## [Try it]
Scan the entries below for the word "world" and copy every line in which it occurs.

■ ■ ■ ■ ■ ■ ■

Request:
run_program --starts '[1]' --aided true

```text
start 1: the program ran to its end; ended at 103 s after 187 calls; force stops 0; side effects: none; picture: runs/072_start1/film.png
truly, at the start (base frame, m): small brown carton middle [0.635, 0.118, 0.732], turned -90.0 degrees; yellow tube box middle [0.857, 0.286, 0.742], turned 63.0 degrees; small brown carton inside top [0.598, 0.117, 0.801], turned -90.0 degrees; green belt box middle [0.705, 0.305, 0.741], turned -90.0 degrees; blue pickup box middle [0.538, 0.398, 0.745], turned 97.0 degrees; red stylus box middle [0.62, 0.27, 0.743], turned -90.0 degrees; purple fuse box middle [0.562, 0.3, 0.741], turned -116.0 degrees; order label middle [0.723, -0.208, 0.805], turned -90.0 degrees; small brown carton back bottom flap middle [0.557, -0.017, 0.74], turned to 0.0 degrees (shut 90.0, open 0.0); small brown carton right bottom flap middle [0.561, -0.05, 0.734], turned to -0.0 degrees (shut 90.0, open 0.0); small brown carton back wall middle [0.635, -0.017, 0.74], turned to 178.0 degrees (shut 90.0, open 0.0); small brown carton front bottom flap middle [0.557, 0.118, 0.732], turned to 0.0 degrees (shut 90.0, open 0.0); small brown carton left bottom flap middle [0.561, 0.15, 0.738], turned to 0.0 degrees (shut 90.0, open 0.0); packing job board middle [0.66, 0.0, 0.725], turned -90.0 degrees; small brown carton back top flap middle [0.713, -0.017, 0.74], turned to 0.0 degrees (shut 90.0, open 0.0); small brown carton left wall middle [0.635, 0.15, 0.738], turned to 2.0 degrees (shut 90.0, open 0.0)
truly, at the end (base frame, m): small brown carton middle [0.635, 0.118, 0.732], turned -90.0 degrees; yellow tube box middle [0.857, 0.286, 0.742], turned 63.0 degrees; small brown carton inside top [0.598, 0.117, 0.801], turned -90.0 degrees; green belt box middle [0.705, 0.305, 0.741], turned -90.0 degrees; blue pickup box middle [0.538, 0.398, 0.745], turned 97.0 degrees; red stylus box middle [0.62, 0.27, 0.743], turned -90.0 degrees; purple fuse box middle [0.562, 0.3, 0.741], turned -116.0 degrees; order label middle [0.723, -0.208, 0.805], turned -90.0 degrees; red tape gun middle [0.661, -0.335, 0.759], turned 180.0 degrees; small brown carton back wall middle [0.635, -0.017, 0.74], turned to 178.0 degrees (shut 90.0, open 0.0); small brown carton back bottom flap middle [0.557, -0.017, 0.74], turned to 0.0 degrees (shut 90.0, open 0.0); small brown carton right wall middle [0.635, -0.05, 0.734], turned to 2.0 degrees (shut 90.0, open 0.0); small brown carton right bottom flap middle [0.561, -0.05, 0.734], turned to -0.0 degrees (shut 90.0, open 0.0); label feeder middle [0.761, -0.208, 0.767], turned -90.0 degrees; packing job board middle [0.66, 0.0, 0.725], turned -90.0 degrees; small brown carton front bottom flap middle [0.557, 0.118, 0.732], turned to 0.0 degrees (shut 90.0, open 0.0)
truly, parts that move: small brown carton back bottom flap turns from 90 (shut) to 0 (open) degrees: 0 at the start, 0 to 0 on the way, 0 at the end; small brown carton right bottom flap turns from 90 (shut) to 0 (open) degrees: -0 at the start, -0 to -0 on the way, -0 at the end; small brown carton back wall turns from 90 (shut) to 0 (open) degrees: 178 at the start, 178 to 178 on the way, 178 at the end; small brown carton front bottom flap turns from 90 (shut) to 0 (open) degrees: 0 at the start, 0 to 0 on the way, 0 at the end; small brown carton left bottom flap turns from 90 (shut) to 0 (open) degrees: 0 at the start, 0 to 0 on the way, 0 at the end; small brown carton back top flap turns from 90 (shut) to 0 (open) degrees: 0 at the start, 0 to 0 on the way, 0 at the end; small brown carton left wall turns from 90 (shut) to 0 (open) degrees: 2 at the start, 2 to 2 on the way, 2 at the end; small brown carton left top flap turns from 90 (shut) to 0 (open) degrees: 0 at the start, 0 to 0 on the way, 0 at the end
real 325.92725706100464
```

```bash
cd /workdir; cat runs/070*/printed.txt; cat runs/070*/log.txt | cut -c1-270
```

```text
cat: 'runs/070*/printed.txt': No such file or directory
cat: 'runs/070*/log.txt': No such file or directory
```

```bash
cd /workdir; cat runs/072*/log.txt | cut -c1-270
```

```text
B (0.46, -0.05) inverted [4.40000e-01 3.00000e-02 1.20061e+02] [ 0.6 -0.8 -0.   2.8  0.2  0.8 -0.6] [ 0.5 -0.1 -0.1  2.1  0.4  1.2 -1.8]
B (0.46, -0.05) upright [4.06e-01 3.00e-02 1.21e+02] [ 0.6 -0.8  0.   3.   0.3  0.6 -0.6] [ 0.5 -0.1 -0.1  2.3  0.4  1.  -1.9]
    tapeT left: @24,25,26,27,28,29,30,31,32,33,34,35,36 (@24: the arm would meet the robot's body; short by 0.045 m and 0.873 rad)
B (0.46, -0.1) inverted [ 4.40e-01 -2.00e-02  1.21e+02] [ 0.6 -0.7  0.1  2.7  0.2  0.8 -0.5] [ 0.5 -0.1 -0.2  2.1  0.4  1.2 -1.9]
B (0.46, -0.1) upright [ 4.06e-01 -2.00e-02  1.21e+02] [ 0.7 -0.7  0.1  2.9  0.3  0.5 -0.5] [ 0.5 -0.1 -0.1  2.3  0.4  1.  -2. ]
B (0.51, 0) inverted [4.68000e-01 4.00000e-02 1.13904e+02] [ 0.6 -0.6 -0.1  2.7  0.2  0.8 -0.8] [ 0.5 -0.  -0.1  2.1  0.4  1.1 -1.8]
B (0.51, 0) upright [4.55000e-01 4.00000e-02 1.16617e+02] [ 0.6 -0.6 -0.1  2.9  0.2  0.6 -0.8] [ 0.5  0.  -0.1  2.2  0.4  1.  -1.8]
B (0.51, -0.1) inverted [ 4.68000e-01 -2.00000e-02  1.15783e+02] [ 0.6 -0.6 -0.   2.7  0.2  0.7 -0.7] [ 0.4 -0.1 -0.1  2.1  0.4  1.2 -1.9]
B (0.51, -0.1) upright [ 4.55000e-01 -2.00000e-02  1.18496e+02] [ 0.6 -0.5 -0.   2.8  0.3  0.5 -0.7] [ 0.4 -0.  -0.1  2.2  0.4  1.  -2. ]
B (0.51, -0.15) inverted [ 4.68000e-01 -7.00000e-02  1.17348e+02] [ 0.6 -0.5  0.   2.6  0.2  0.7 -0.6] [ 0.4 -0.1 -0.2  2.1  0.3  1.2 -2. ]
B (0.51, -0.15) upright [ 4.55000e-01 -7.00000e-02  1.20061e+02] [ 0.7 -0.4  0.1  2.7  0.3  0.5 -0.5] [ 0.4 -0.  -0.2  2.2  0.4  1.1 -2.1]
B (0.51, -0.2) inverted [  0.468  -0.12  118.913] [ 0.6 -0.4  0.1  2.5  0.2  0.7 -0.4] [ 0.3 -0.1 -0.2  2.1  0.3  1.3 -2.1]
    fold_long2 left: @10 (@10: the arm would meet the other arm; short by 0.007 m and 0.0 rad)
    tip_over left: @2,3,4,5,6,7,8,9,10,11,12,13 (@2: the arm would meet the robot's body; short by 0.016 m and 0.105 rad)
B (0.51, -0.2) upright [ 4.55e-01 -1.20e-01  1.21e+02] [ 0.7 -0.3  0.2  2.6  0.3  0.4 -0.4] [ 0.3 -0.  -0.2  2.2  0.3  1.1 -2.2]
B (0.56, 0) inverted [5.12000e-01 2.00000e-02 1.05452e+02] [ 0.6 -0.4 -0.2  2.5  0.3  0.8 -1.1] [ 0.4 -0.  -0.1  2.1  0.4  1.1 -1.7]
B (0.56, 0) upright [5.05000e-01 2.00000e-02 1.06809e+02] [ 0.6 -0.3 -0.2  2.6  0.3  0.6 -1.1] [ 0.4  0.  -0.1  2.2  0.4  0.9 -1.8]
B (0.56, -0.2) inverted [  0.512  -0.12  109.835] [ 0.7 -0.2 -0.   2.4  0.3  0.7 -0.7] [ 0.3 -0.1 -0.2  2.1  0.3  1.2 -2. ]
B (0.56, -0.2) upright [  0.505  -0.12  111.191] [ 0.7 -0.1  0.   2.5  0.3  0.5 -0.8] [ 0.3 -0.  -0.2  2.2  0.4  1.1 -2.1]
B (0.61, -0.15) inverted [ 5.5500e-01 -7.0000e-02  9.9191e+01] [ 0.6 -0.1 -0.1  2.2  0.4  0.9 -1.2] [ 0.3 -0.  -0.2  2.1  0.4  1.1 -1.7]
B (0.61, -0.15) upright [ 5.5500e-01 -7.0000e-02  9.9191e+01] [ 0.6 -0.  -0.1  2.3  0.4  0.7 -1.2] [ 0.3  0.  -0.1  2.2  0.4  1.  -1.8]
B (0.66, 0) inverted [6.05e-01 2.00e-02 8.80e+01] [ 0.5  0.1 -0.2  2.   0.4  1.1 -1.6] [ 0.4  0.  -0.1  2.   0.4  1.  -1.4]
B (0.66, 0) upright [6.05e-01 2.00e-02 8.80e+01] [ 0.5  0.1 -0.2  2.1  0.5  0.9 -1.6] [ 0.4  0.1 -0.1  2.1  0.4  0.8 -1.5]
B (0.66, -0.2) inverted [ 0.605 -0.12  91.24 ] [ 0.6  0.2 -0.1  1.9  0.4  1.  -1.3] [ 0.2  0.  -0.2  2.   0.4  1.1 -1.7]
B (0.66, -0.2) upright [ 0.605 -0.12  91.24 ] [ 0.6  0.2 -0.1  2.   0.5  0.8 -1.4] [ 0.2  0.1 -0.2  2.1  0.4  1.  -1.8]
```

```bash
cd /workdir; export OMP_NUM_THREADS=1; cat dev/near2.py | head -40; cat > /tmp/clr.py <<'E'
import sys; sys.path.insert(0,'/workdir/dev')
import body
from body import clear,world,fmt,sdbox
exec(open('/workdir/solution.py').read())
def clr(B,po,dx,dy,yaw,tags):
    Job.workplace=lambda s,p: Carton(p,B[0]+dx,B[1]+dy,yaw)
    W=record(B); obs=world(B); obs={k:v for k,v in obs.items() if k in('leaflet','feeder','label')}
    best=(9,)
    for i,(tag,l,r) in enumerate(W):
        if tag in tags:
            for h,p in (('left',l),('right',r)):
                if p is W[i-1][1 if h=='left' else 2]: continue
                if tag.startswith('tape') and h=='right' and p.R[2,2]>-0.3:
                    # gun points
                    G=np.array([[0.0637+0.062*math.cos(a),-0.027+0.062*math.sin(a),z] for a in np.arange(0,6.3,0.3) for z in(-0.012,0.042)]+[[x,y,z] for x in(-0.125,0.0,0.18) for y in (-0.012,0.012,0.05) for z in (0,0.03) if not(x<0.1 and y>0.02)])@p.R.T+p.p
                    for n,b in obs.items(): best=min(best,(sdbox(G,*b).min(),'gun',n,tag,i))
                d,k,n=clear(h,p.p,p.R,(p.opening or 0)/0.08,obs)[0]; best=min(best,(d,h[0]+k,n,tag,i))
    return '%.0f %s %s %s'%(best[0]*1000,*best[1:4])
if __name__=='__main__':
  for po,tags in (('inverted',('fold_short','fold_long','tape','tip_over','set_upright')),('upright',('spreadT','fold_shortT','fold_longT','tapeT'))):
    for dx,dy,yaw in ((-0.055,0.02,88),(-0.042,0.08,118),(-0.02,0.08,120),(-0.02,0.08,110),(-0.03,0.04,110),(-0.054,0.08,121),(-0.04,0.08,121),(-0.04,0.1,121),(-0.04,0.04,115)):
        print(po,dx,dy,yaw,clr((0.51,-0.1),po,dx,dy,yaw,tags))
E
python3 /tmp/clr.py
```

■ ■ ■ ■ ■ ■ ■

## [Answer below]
from body import clear,world,fmt,sdbox
    W=record(B); obs=world(B); obs={k:v for k,v in obs.items() if k in('leaflet','feeder','label')}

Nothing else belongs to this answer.